Ash Barty retires from tennis at age 25

Ash Barty retires from tennis at age 25
Ash Barty retires from tennis at age 25

Ashleigh Barty surprisingly retired from tennis at age 25 while ranked No. 1 and less than two months after winning the Australian Open for her third Grand Slam singles title.

“I’m so happy and I’m so ready. I just know at the moment, in my heart, for me as a person, this is right," Barty said, her voice shaky at times, during a six-minute video posted on her Instagram account Wednesday in Australia.

Saying it was time to “chase other dreams,” Barty said she no longer feels compelled to do what she knows is required to be the best she can be at tennis.

“It’s the first time I’ve actually said it out loud and, yeah, it’s hard to say,” Barty said during an informal interview with her former doubles partner, Casey Dellacqua. “I don’t have the physical drive, the emotional want and everything it takes to challenge yourself at the very top of the level any more. I am spent.”

This is not the first time Barty walked away from tennis: She was the Wimbledon junior champion at age 15 in 2011, presaging a promising professional career, but left the tour entirely for nearly two years in 2014 because of burnout, overwhelmed by the pressure and travel required.


She played professional cricket back home in Australia, then eventually picked up a racket once again and returned to her other sport.

Barty went on to win major championships on three different surfaces — on clay at the 2019 French Open, on grass at Wimbledon last year and on the hard courts of Melbourne Park in January, becoming the first Australian player in 44 years to triumph at the nation's Grand Slam tournament.

She won 15 tour-level titles in singles and another 12 in doubles since first turning pro in 2010. She spent 121 weeks at No. 1 in the rankings, including the last 114 in a row.

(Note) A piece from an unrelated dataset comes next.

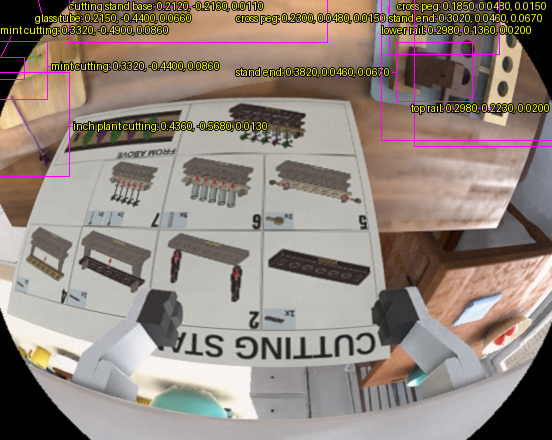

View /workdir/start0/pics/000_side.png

Her announcement was all the more stunning from an on-court perspective given her recent run of success: Barty had won 25 of her last 26 matches and three of her past four events.

Only one other woman has walked away from the sport while atop the WTA rankings: Justine Henin was No. 1 when she retired in May 2008.

In a statement released by the WTA, CEO Steve Simon called Barty “the ultimate competitor” and said she “has always led by example through the unwavering professionalism and sportsmanship she brought to every match.”

“We will miss her,” Mr. Simon said.

During her 21-month sabbatical from tennis as a teen, Barty played cricket with the Brisbane Heat of the Women’s Big Bash League. She returned to tennis in May 2016, playing a $50,000 ITF event in Eastbourne — winning three qualifying matches and three more in the main draw.

One year later, she was ranked No. 88; by the end of 2017, Barty was an established member of the top 20.

“I know I’ve done this before,” Barty said with a laugh in the retirement video, “but in a very different feeling. I’m so grateful to everything that tennis has given me. It’s given me all of my dreams, plus more, but I know that the time is right now for me to step away and chase other dreams and to, yeah, put the rackets down.”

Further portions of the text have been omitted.